IO DE JANEIRO – In Brazil water and electricity go together, and two years of scant rainfall have left tens of millions of people on the verge of water and power rationing, boosting arguments for the need to fight deforestation in the Amazon rainforest.

Two-thirds of Brazil’s electricity comes from dammed rivers, whose water levels have dropped alarmingly. The crisis has triggered renewed concern over climate change and the need to reforest river banks, and has given rise to new debate about the country’s energy system.

“Energy sources must be diversified and we have to reduce dependency on hydroelectric stations and fossil fuel-powered thermoelectric plants, in order to deal with more and more frequent extreme climate events,” the vice president of the non-governmental Vitae Civilis Institute, Delcio Rodrigues, told Tierramérica.

Hydroelectricity accounted for nearly 90 percent of the country’s electric power until the 2001 “blackout”, which forced the authorities to adopt rationing measures for eight months.
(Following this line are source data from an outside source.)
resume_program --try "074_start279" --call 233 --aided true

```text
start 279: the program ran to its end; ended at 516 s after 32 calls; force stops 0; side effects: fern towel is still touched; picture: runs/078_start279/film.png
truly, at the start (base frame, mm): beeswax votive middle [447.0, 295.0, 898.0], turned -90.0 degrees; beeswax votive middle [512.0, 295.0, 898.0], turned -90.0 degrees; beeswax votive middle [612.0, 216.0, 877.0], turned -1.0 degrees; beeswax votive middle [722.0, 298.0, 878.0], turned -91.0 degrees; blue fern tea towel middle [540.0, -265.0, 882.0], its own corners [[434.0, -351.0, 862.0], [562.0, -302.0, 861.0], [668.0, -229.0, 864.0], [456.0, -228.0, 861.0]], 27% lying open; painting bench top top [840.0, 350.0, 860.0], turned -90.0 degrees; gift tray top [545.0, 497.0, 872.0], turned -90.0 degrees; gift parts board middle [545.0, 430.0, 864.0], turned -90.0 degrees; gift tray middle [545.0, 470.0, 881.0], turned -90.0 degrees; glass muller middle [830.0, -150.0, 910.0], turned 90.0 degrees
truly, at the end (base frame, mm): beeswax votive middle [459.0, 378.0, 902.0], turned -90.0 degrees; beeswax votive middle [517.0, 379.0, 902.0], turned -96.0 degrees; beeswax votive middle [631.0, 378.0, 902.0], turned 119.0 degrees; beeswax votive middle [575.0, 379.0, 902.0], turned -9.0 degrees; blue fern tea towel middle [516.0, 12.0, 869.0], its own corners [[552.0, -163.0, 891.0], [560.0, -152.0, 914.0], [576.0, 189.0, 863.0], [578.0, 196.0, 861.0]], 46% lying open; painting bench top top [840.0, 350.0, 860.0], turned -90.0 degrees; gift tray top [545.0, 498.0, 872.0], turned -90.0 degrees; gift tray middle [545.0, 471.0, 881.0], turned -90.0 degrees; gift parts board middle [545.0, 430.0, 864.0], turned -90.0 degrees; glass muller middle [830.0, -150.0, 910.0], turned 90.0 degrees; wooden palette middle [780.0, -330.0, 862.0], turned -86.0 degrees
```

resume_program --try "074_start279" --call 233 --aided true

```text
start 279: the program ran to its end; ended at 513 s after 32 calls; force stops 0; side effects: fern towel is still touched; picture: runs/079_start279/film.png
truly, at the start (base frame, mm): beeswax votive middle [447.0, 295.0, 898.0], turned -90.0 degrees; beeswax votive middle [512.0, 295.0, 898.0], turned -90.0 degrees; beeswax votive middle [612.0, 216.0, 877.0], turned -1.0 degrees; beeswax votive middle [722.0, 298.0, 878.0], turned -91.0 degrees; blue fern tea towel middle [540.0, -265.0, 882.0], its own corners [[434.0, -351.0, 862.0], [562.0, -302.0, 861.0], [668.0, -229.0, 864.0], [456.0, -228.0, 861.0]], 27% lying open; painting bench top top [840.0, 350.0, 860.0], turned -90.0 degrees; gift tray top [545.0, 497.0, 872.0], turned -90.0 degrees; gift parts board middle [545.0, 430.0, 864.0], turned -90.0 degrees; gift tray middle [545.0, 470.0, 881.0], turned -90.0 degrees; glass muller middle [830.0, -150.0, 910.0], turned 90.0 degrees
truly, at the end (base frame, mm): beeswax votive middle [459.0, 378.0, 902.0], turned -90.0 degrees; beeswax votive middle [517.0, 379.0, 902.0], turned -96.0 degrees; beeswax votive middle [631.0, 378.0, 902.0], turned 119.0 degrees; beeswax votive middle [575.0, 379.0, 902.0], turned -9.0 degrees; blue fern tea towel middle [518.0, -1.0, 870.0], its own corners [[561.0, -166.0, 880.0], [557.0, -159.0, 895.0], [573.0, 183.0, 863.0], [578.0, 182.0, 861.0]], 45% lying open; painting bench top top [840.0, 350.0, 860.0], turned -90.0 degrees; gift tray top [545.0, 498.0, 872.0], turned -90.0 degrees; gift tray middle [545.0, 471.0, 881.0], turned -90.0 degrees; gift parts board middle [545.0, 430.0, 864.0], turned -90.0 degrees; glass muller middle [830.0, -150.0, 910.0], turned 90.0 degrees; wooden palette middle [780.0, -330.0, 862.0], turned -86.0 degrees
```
Since then, the more expensive and dirtier thermal power has grown, to create a more stable electricity supply.

Today, thermal plants, which are mainly fueled by oil, provide 28 percent of the country’s power, compared to the 66.3 percent that comes from hydroelectricity.

Advocates of hydropower call for a return to large dams, whose reservoirs have a capacity to weather lengthy droughts. The instability in supply is due, they argue, to the plants of the past, which could only retain water for a limited amount of time due to environmental regulations.

But “the biggest reservoir of water is forests,” said Rodrigues, explaining that without deforestation, which affects all watersheds, more water would be retained in the soil, which would keep levels up in the rivers.

“Forests are a source, means and end of water flows, because they produce continental atmospheric moisture and help rain infiltrate the soil, which accumulates water, and they protect reservoirs,” said climate researcher Antonio Donato Nobre.

“In the Amazon, 27 percent of the forest is affected by degradation and 20 percent by total clear-cutting,” said Nobre, with the Amazon Research Institute and the National Institute for Space Research.

That fuels forest fires. “Fires didn’t used to penetrate moist areas in the rainforest that were still green, but now they do; they advance into the forest, burning immense extensions of land,” he told Tierramérica.